The timing isn't coincidental. With 600 million monthly active users, ChatGPT has reached the scale where identity services become incredibly valuable. OpenAI is following the exact playbook used by Google, Apple, and Facebook: offer a convenient service that masks massive data collection operations behind user-friendly interfaces.
The developer interest form reveals OpenAI's true ambitions, targeting everyone from tiny startups with 1,000 weekly users to massive platforms with over 100 million users. They're not just building an identity service—they're constructing a digital panopticon where they can monitor user behavior across every connected application.
For marketing professionals, "Sign in with ChatGPT" represents a fundamental shift in data control that should set off every alarm bell you have. Once OpenAI becomes the identity layer for your customer interactions, they effectively become the middleman in your customer relationships.
Consider the implications: OpenAI would know which of your customers are also using your competitors' services, how engaged they are with different types of content, and could potentially use this information to compete directly with your business. They're already expanding into search, e-commerce, and other consumer services—giving them identity control is like handing over your customer database to a direct competitor.
The terms of service for "Sign in with ChatGPT" haven't been published yet, but based on OpenAI's track record, expect broad data usage rights and minimal user control. The Codex CLI implementation already shows concerning patterns: automatic API key generation, unclear data sharing policies, and integration points that are difficult for users to fully understand or control.
OpenAI is selling "Sign in with ChatGPT" as user convenience, but the real beneficiaries are OpenAI and the companies that integrate with their platform.
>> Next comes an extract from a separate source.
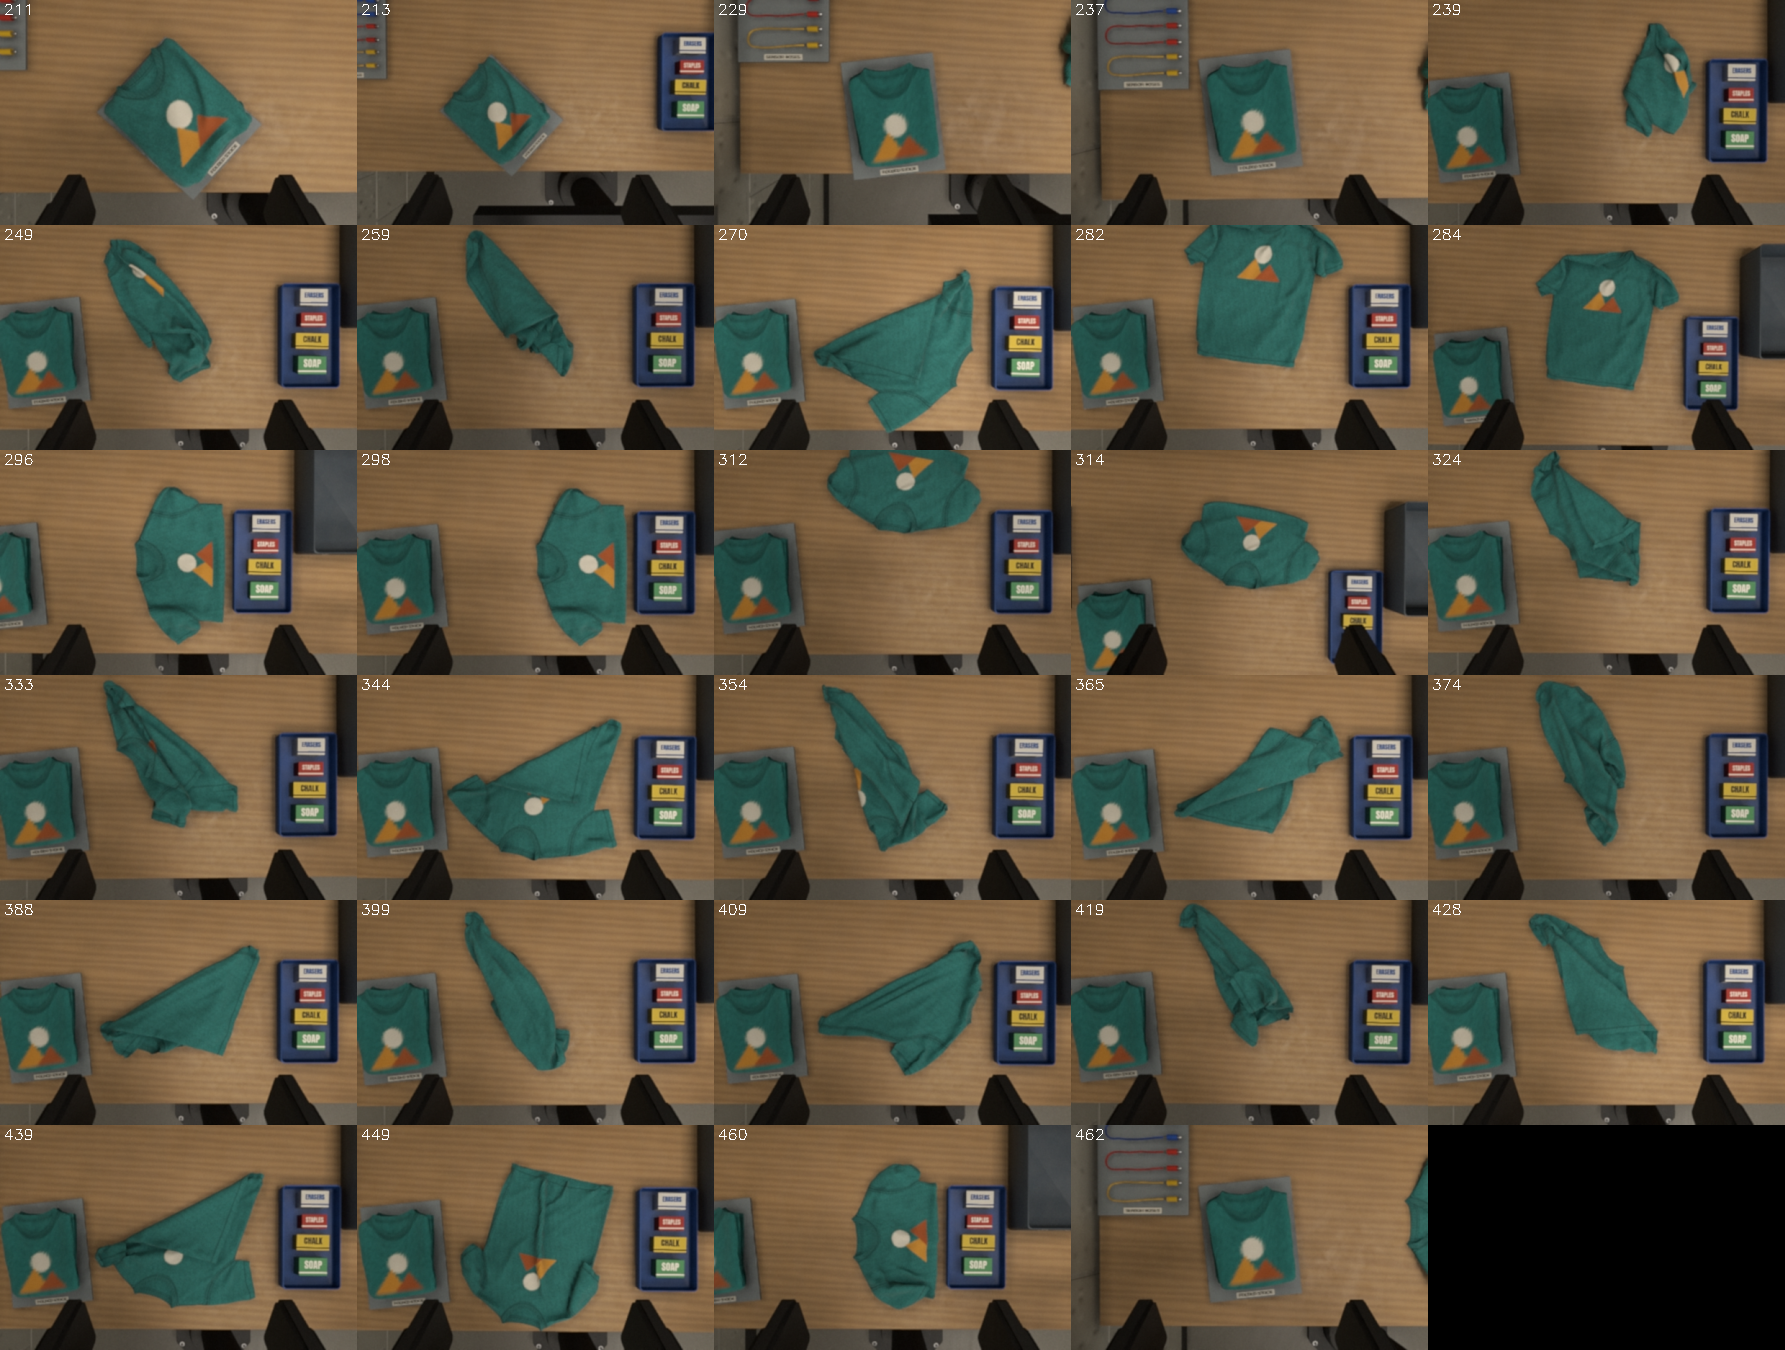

Users get marginally easier login flows in exchange for surrendering control over their digital identity to a company with a demonstrated inability to protect sensitive information.
The security framework and data policies governing ChatGPT credentials for third-party sign-ins haven't been disclosed. Given OpenAI's history of privacy negligence, expecting robust protections is wishful thinking at best, willful ignorance at worst.
This isn't innovation—it's exploitation disguised as convenience. OpenAI is leveraging their AI popularity to build a data collection empire that would make surveillance capitalism pioneers proud. They're asking users to trust them with their digital identity while providing zero evidence they deserve that trust.
"Sign in with ChatGPT" represents a broader problem in the AI industry: companies using flashy AI capabilities to mask traditional big tech power grabs. OpenAI isn't satisfied with being an AI research company—they want to control the pipes that connect users to digital services, giving them unprecedented visibility into online behavior.
The most insidious part? They're framing this expansion as natural evolution rather than aggressive market consolidation. "Sign in with ChatGPT" isn't about making users' lives easier—it's about making OpenAI indispensable to the entire internet ecosystem while accumulating data that makes their AI models more valuable and their competitive moats deeper.
Every marketer, business owner, and privacy-conscious individual should view "Sign in with ChatGPT" with extreme skepticism. We're watching a company with a terrible security track record attempt to position itself as the internet's identity provider. The only reasonable response is to refuse to participate in this digital surveillance expansion project.